Como esquemática introducción, baste recordar algunas de las características de algunos taxis madrileños, de todos conocidas: 1) el hedor, manifiesto en forma de peste a pies o a sudor reconcentrado (de varios días); 2) la emisión o emisora, en forma de José María García (pero..., ¿sigue vivo?) o de señorita que no para de ofrecer entrecortadas y remotas direcciones; 3) la ideología, mayormente facha y mitinera, ilustrada de tacos y herejías (¡santa Teresita!); 4) la frustración, compartida con el viajero en forma de frenazos y cambios de marcha sin solución de continuidad; 5) la tacañería, en forma de aire acondicionado apagado en pleno julio; 6) el asalto (se recomienda ser japonés para una mejor comprobación de este punto).

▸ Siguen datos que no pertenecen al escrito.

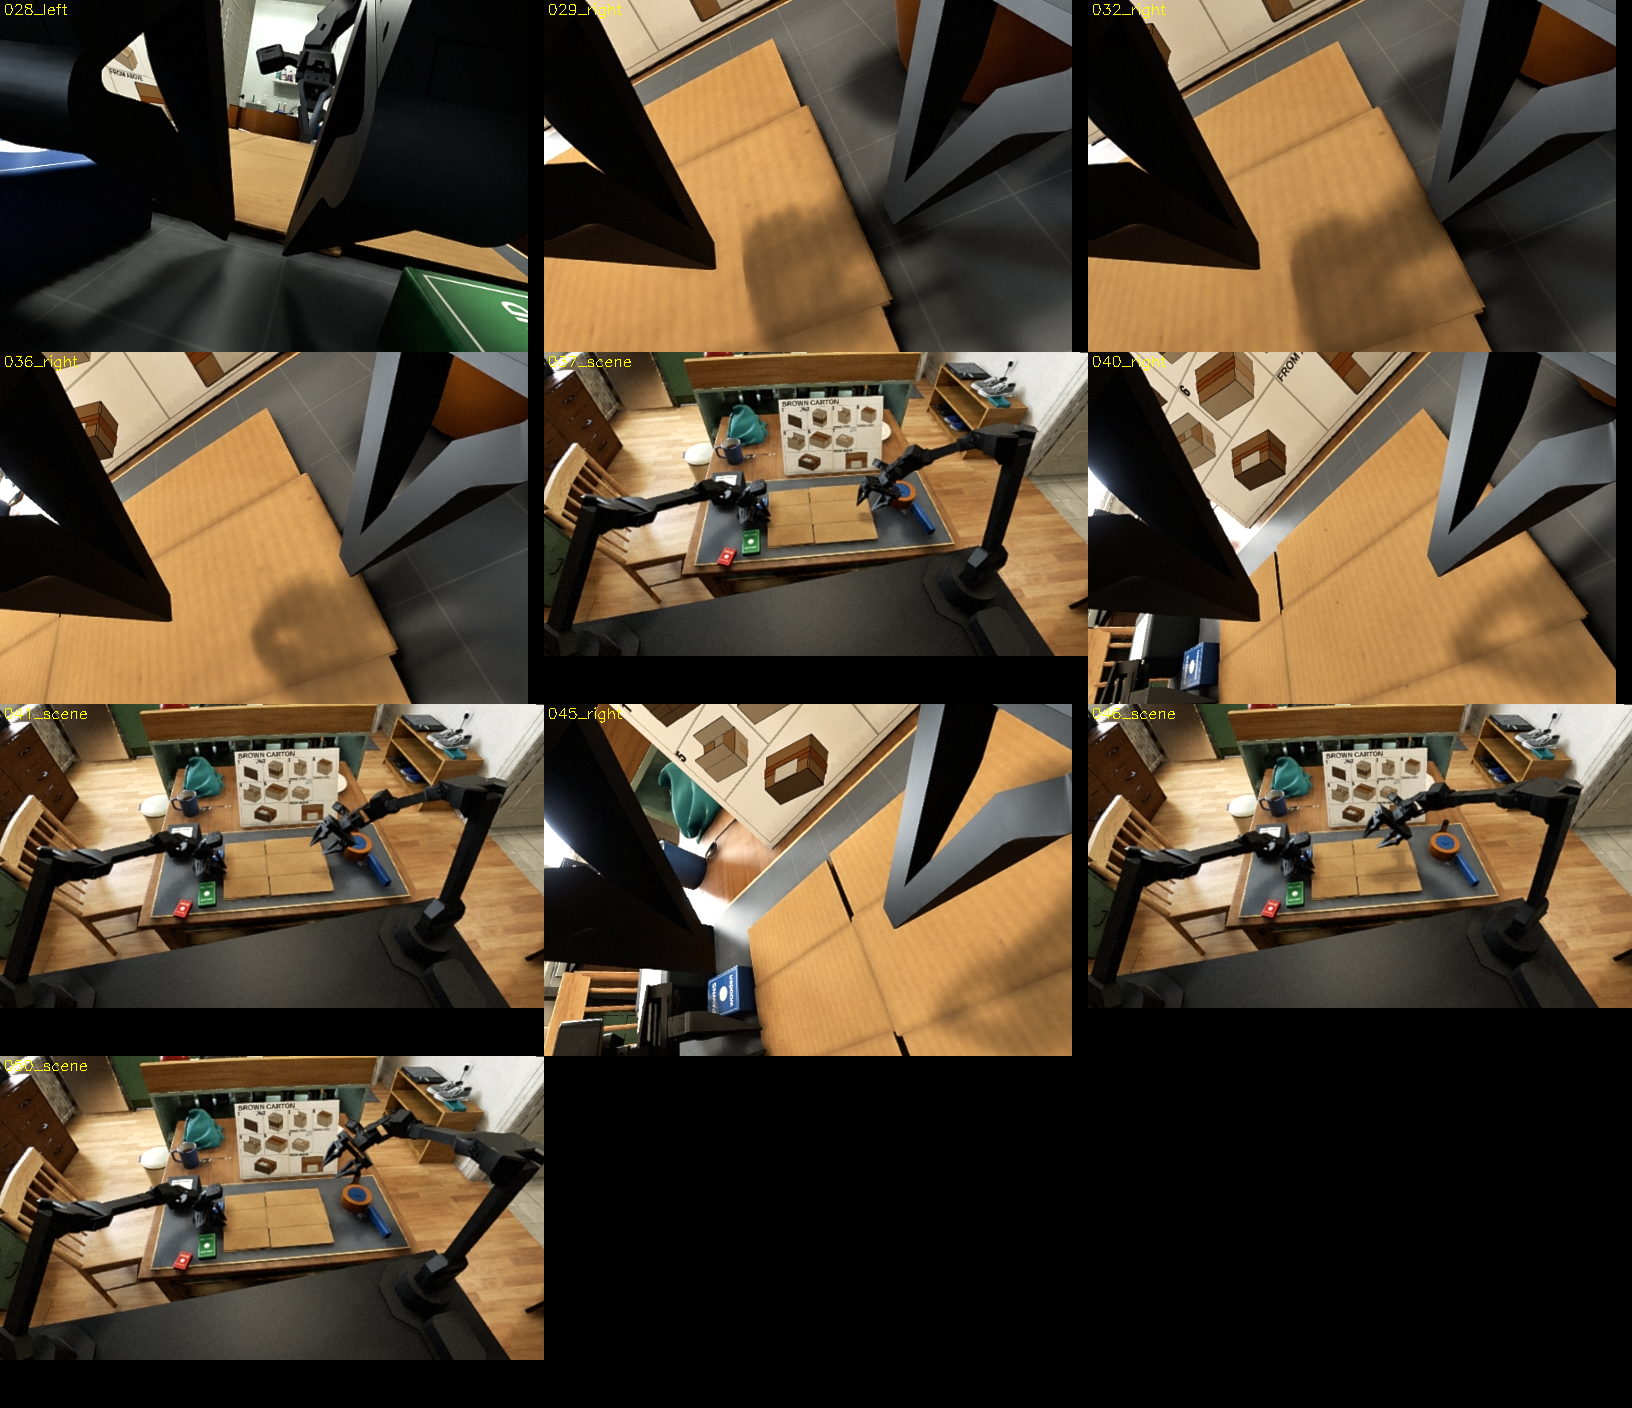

La sintomatología anteriormente expuesta no es más que una aproximación al cuadro psicopatológico que presentan algunos miembros del gremio que nos ocupa. Y a mí esos taxistas me dan mucha pena. Porque tendrían que estar convenientemente tratados en centros especiales, a cuerpo de rey, como merece todo enfermo, con la medicación adecuada y en manos de personal cualificado. Para eso pagamos nuestros impuestos. Pero como la psiquiatría, en este país, está como está, se da la paradoja de que algunos psicópatas nos conducen. A mi amigo Juan Carlos casi lo mata un taxista el otro día. El taxista pegó tal frenazo (sólo porque habíamos llegado a destino, lo juro o lo prometo) que mi amigo comentó: 'Uy, acabo de perder la memoria, se me quedó por ahí atrás'. A mí me hizo mucha gracia, pero al taxista le pareció tal insolencia que quería salir del taxi y pegarse con él. Si sale lo mata, porque el taxista era uno de esos enfermos que se hacen enormes, y mi amigo, a su lado, un alfeñique, un intelectual (perdona, Juan Carlos, pero es la verdad). La bestia se contuvo, pero menos mal que no se trataba de Juan Manuel R. R., que anteayer empotró contra un muro a otro gracioso que se le encaró.

Y prometo no volver a sacar el tema, lo juro.